26 Good Things About Thyroid Cancer
Actually, there are more than 26
Being grateful it’s not terminal pancreatic cancer
Chemotherapy, as in “none required”
Doing things you’ve always wanted to do because any cancer diagnosis makes you want to live life more fully
Everyday is a blessing (everyday has always been a blessing, but it seems more true now)
Fancy thyroid scar
Gummy bears eaten at 10 am with running friends is OK on low-iodine diet. This alone is cause for celebration!
Hair loss from changes in Synthroid dose minimal and only noticeable to me
It’s easier not to sweat the small stuff now.
Jokes about thyroids open up whole new department in my sense of humor
Kangaroos rarely diagnosed with it
Low-iodine diet results in small amount of weight loss and much healthier eating habits, if only temporarily
MRIs I wouldn’t otherwise have had done rule out other diseases and bad stuff.
New appreciation for the thyroid’s contribution to bodily processes. Very underrated gland.
Opportunity to show my kids how to have faith and be brave through trials
People tell you they love you and show you they care when you get diagnosed, and it feels good to be loved.
Quality of life better now
Radioactive iodine treatment, which for me results in loss of taste for 4-5 weeks afterwards, makes me really appreciate food when the taste buds come back.
Sleeping through dinner perfectly acceptable when hypo for scans or treatment
This list
Undeniable presence of God throughout trials
Vegetables and fruit, allowed on the low-iodine diet, produce delightfully regular stools.
Writing responses to newly diagnosed patients on the thyroid cancer listserv; it feels so good to give back and help others the way others helped me after I was diagnosed.
Xylophone playing allowed—no, encouraged—while in isolation after RAI.
Yodeling also OK while in isolation. (For that matter, anything goes. Who’s going to tell you “no”? After all, you’re radioacive, dude.)
Zapper, bug (I’ve been told I am a bug zapper when I’m radioactive. I’ll have the opportunity to test this theory in 4 days.)

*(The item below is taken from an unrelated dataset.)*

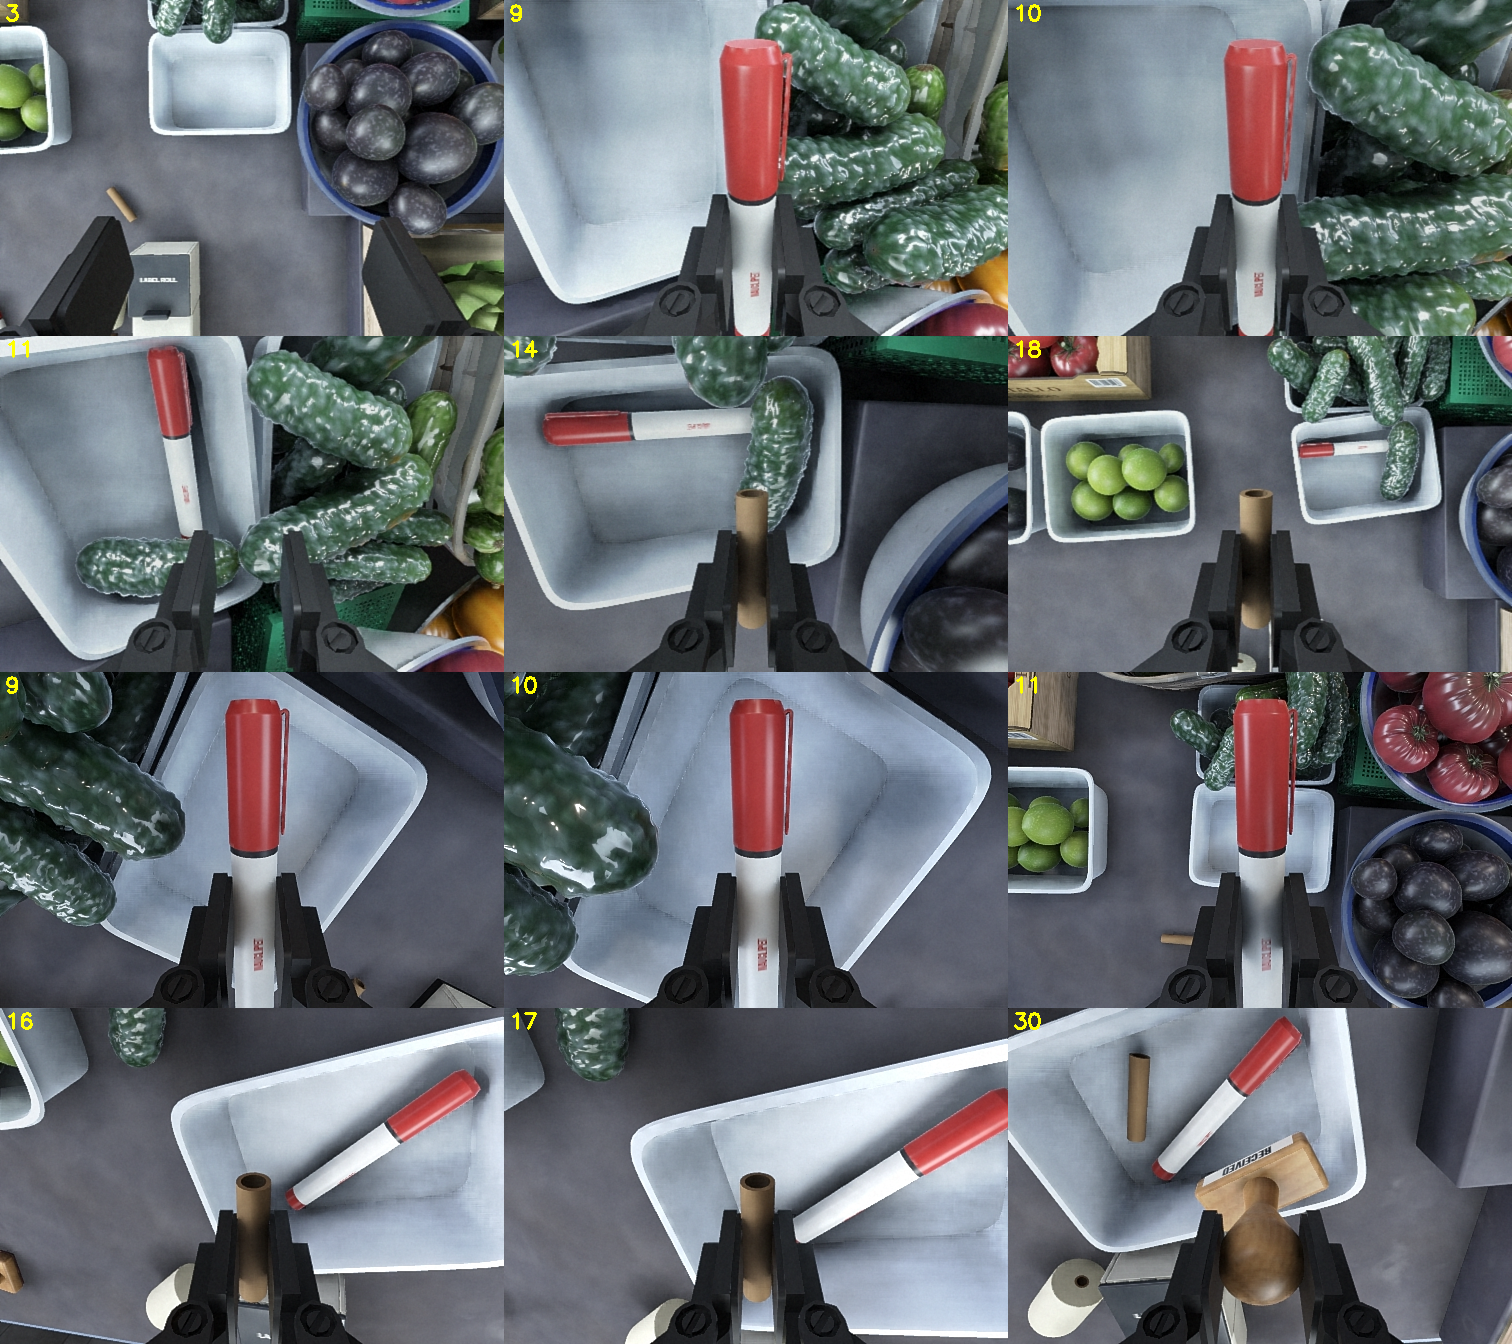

Everything on the timeline of my life has fallen onto one side or the other of my radioactive iodine treatment--sort of like BC and AD. Except it's BRAI and ARAI (Before Radioactive Iodine and After Radioactive Iodine). I can’t think of life as one continuum anymore—the same way I couldn’t fathom it as a continuum when I was about to give birth to both my boys. You know that things will be different afterwards (much more so with a new baby, but…), and you obsessively prepare to try and make the transition easier, but nothing you do really prepares you completely for the new life that waits on the other side of the date, whatever the date may be.

Will I have salivary gland damage? Will I lose my sense of taste again? Will I get teary eyes like I did last time? Will I feel nauseous—even a little queasy? Will I feel like I’m buzzing? Will I sleep a lot? (I didn’t sleep that much last time, but I was in a hospital room for 48 hours after the dose, and this time I’ll be at home in my cozy cocoon.) Will Jack have an easier time with accepting me back after I’m safe to be around? That was hard last year.

I do feel lucky to be going through this. though. My aunt lost her husband, Dale, to prostate cancer in TK, and I imagine that her life now feels to her like it was split into two parts on the day he died. There was Before Dale’s Death and now there’s After Dale’s Death. And there is no smoothing over or filling of the chasm that opened up on the day he went to Heaven.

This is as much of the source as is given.